Y ahí no hay recetas. Quizás nuestro último artilugio es pensar que está en nuestras manos cómo dominar a nuestros monstruos: educar, concientizar, cambiar, hacer cursos, perseguir, penalizar. No nos ha funcionado con la corrupción, ni con el clasismo y el racismo. El fútbol, lo más importante de lo menos importante, no nos da muchas pistas para cómo enfrentar a otros monstruos, más adultos.
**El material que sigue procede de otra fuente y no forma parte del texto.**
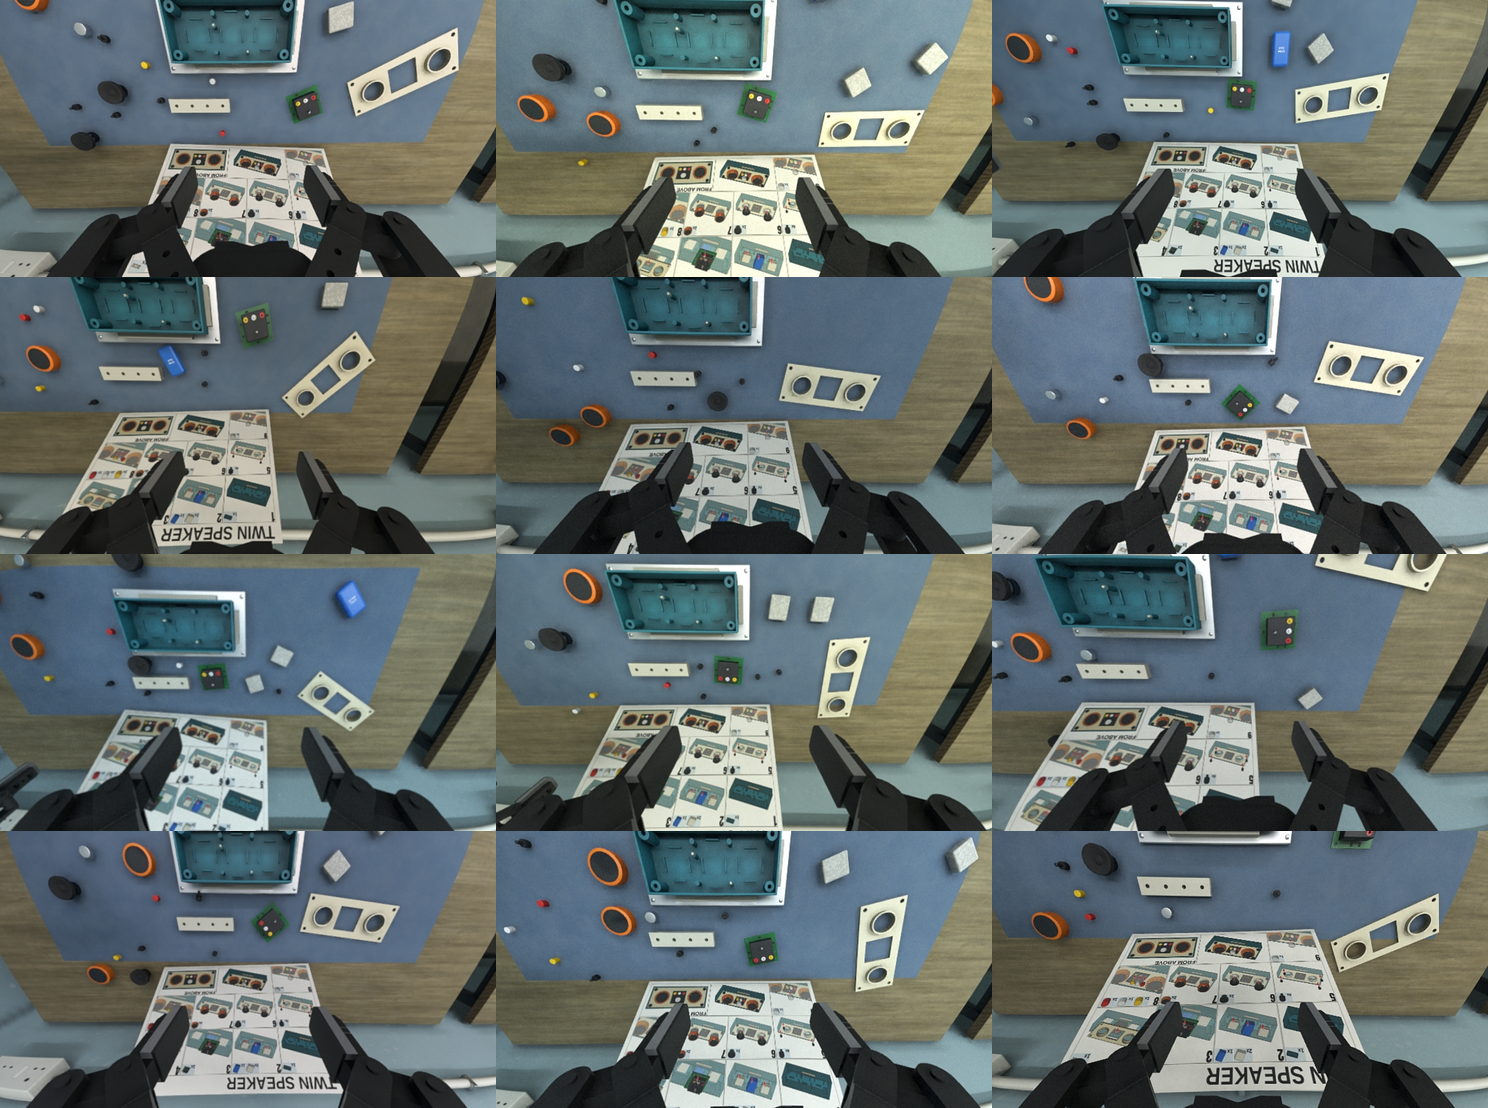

Sin embargo, sí representa un espacio de responsabilidad para las personas, empresas y asociaciones que tiene un papel público ineludible.

Los futbolistas son apreciados por la niñez y la juventud, los clubes son referencia de cohesión de grupo y las empresas tienen una responsabilidad para con los clientes que les generan jugosas ganancias. Entonces sí es posible exigirles más. Por ejemplo, deberíamos exigir condenas más explícitas y frontales al grito desde los mismos deportistas, patrocinadores y medios deportivos. Pareciera que algunos futbolistas y analistas deportivos sufren incluso con mencionar la palabra homofóbico. La justa exposición de las ramas femeniles, la apertura sin tapujos a personas con preferencias sexuales diversas en el negocio del futbol y el involucramiento de los clubes y las empresas en asuntos que tocan a toda la sociedad, como la violencia doméstica y el abuso de sustancias, son dimensiones en las que el negocio sigue muy lejos de regresar un poco de lo que se lleva.

La FIFA emprendió una campaña que, dado su comportamiento, resulta poco creíble desde una perspectiva ética. Pero hasta los relojes descompuestos dan la hora correcta dos veces al día. La forma en que normalizamos las violencias no nos exime de las consecuencias que tienen los actos hacia las personas. El negocio del fútbol, y del deporte en general, dada su influencia y su tamaño, puede y debe hacer más en las esferas a las que tiene acceso. Aceptar lo que tenemos, que nos avergüenza y nos molesta, porque es como hemos vivido siempre es aceptar un costo demasiado alto por un entretenimiento y una forma de liberar las tensiones de la vida a costa de quienes de por sí ya viven oprimidos allá, en el mundo de lo más importante.